We have had several successes during the course of our research in this area (4). These include: a) the separation and recovery of TcO₄^- from MoO₄^2- in a variety of salt solutions, b) the separation and recovery of TcO₄^- from simulated Hanford tank wastes (Figure 1), c) the separation and stripping of soft metal halide complex anions from sulfate solutions, d) proving that extraction with ionophores capable of metal ion recognition is possible in PEG-ABS, and e) successful adaptation of many of these metal ion separations with PEG-ABS to an Aqueous Biphasic Extraction Chromatographic (ABEC) mode (5). During the course of these studies many correlations between system variables and partitioning behavior have led to a better understanding of the factors governing partitioning in ABS (6). More recently, we have adapted ABEC separations to the removal of color from textile wastes (Figure 2). Many dyes and metal dye complexes partition from salted effluents to the ABEC resins. The dyes can typically be recovered by washing the resins with water.

This presentation will review our results to date and discuss the challenges in implementing ABS or ABEC technologies. Target industries for these technologies will also be discussed in terms of pollution remediation and pollution prevention. Realization of our long range goals will lead to cleaner, cheaper, safer, and better separations technologies than are currently available for a variety of applications. Elimination of VOCs has the potential to revolutionize many industrial processes by drastically reducing potential downstream pollution while increasing safety. In addition, certain separations where traditional oil/water techniques are not applicable or perform poorly, may be successfully carried out utilizing ABS.

ACKNOWLEDGEMENTS

The portions of this research dealing with metal ion separations are funded by the National Science Foundation (Grant CTS-9522159). The research directed toward organic molecule separations is supported by the Division of Chemical Sciences, Office of Basic Energy Sciences, Office of Energy Research, U.S. Department of Energy (Grant No. DE-FG02-96ER14673).

REFERENCES

(1) Partitioning in Aqueous Two-Phase Systems. Theory, Methods, Uses, and Applications to Biotechnology; Walter, H.; Brooks, D. E.; Fisher, D., Eds.; Academic Press: Orlando, 1985.

(2) Aqueous Two-Phase Systems; Walter, H.; Johansson, G., Eds.; In Methods in Enzymology; Abelson, J. N.; Simon, M. I., Eds.; Academic Press: San Diego, 1994; Vol. 228.

(3) Aqueous Biphasic Separations: Biomolecules to Metal Ions; Rogers, R. D.; Eiteman, M. A., Eds.; Plenum: New York, 1995.
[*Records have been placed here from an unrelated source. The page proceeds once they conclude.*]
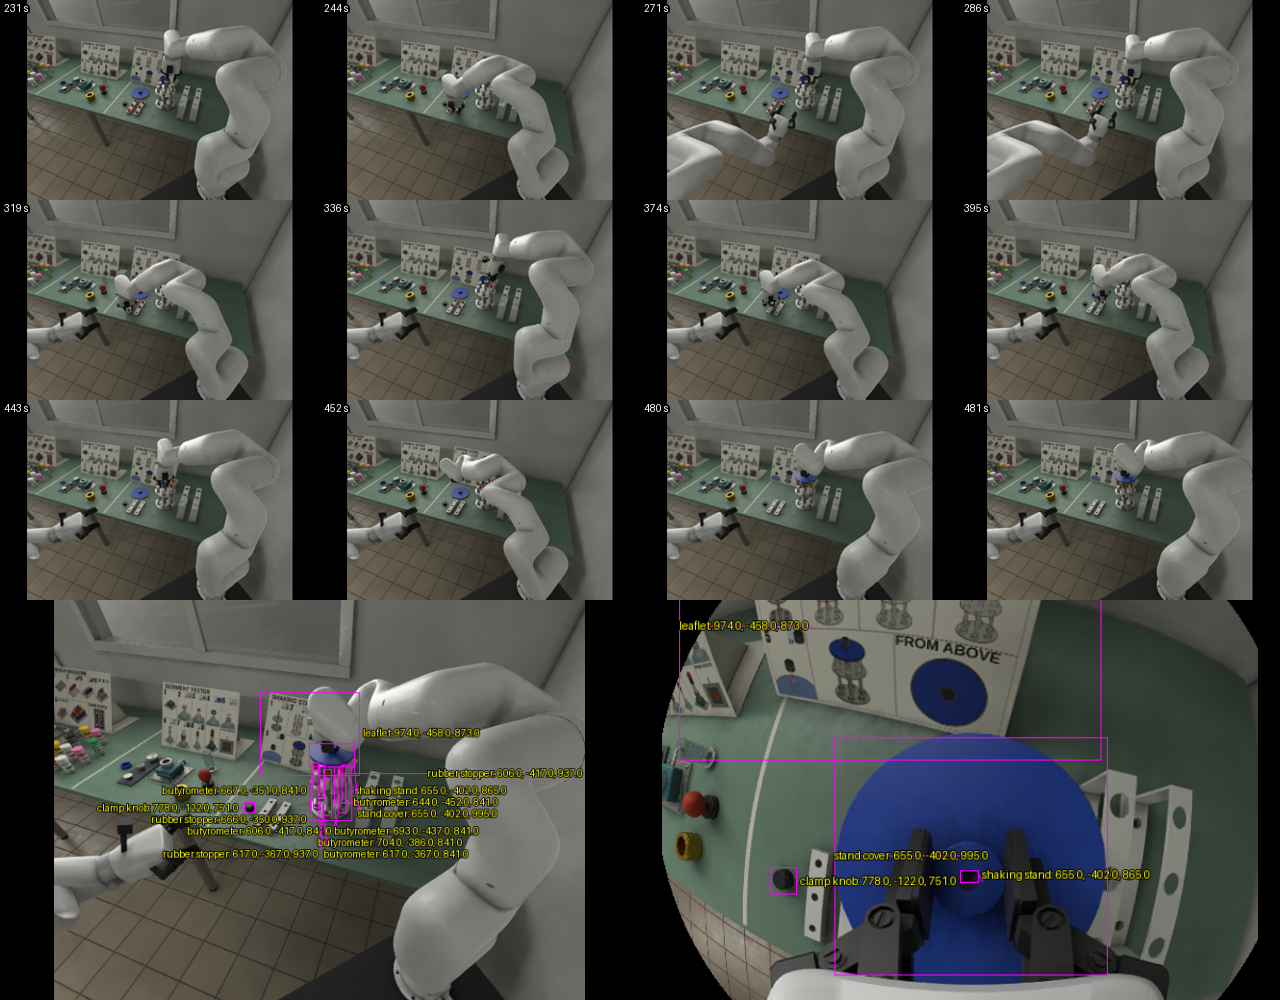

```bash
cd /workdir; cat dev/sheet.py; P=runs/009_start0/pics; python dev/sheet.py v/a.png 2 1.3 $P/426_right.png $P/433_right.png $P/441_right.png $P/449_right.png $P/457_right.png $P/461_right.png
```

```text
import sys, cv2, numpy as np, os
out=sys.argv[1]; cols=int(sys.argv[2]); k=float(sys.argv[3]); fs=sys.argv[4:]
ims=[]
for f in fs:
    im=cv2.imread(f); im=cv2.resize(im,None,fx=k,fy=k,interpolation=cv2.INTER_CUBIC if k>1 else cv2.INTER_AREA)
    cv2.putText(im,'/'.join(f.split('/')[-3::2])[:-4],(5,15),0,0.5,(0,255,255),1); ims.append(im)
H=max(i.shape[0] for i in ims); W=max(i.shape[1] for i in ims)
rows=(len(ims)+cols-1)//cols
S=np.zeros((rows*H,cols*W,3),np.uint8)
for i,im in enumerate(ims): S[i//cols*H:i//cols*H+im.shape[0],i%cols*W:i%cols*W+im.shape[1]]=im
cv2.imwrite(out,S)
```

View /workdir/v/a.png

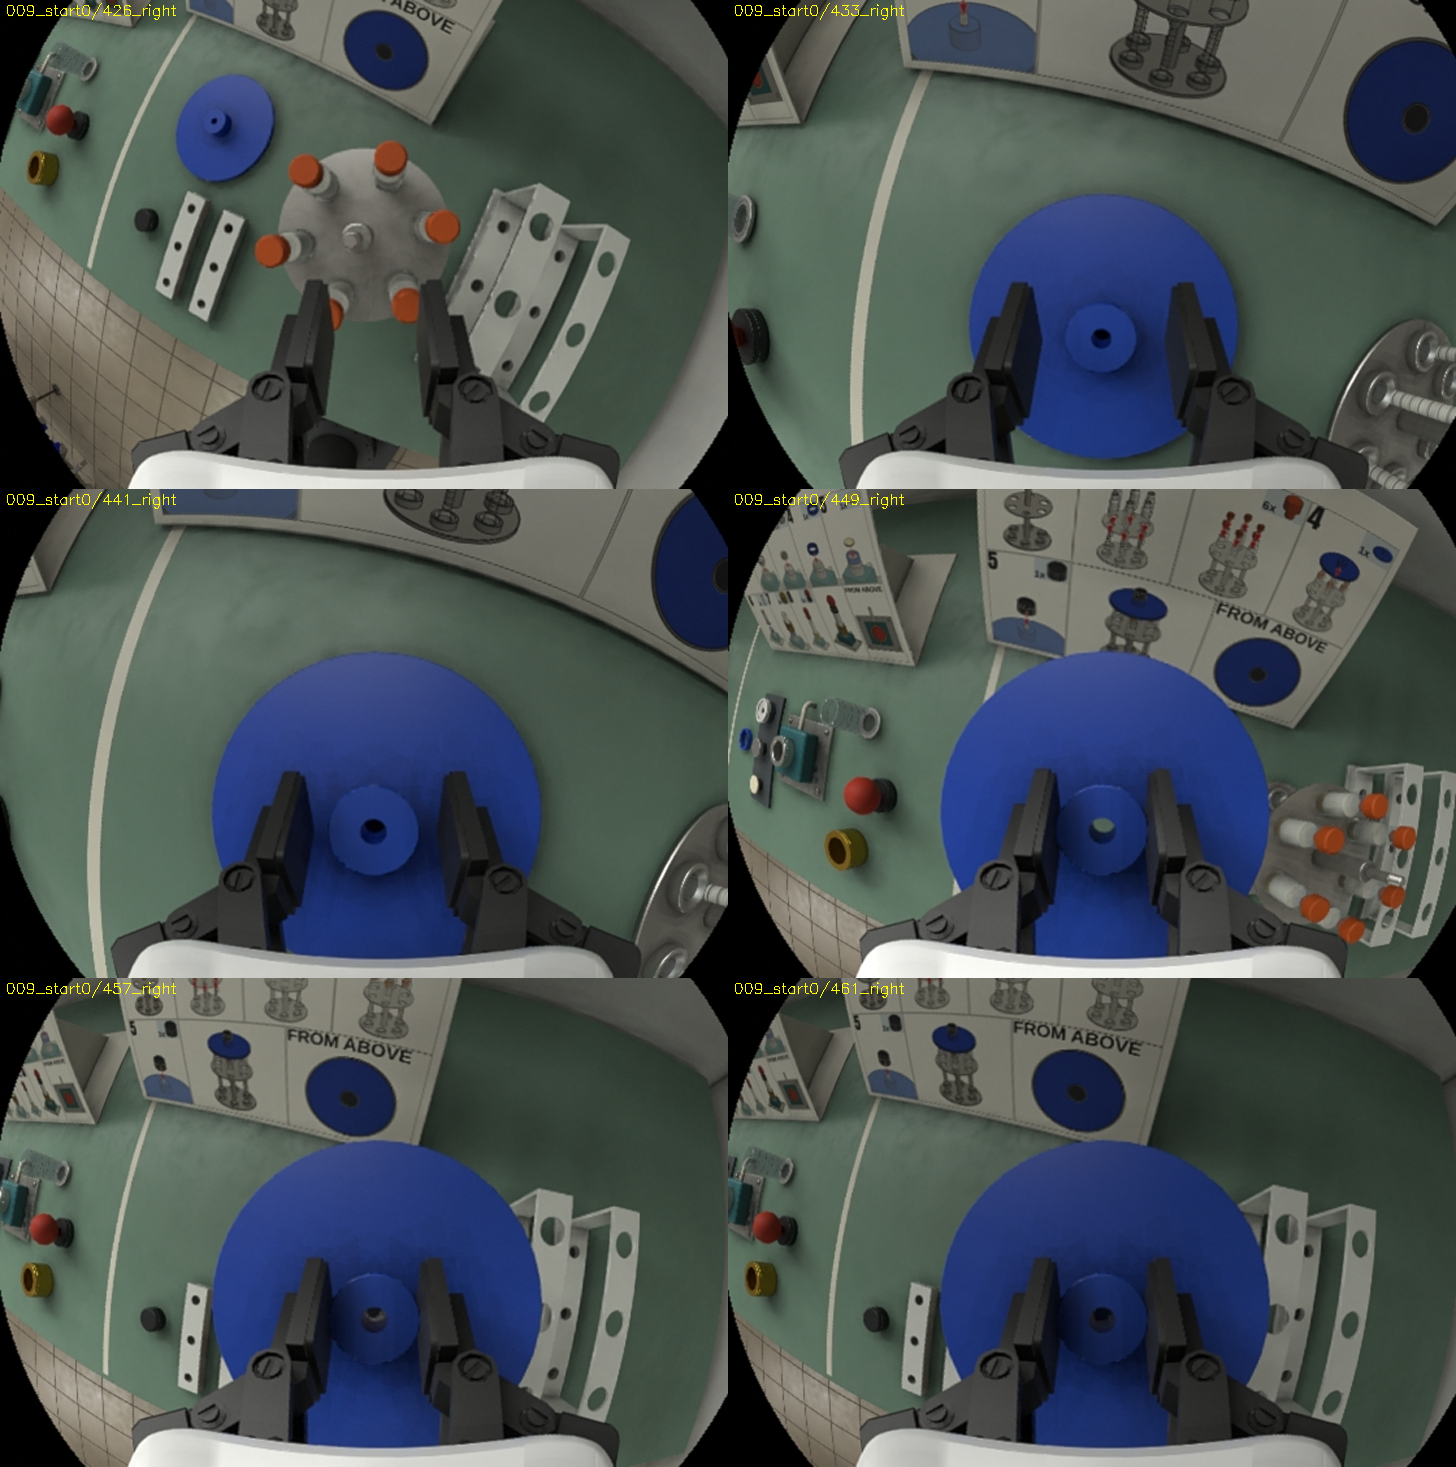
(4) Rogers, R. D.; Zhang, J. "New Technologies for Metal Ion Separations: Polyethylene Glycol Based-Aqueous Biphasic Systems and Aqueous Biphasic Extraction Chromatography," In Ion Exchange and Solvent Extraction; Vol. 13, Marcus, Y.; Marinsky, J. A., Eds.; Marcell Dekker, New York, 1997; In press.

(5) Rogers, R. D.; Bond, A. H.; Griffin, S. T.; Horwitz, E. P. "New Technologies for Metal Ion Separations: Aqueous Biphasic Extraction Chromatography (ABEC). Part I. Uptake of Pertechnetate," Solvent Extr. Ion Exch. 1996, 14, 919.

(6) Rogers, R. D.; Bond, A. H.; Bauer, C. B.; Zhang, J.; Griffin, S. T. "Metal Ion Separations in Polyethylene Glycol-Based Aqueous Biphasic Systems: Correlation of Partitioning Behavior with Available Thermodynamic Hydration Data," J. Chromatogr., B: Biomed. Appl. 1996, 680, 221.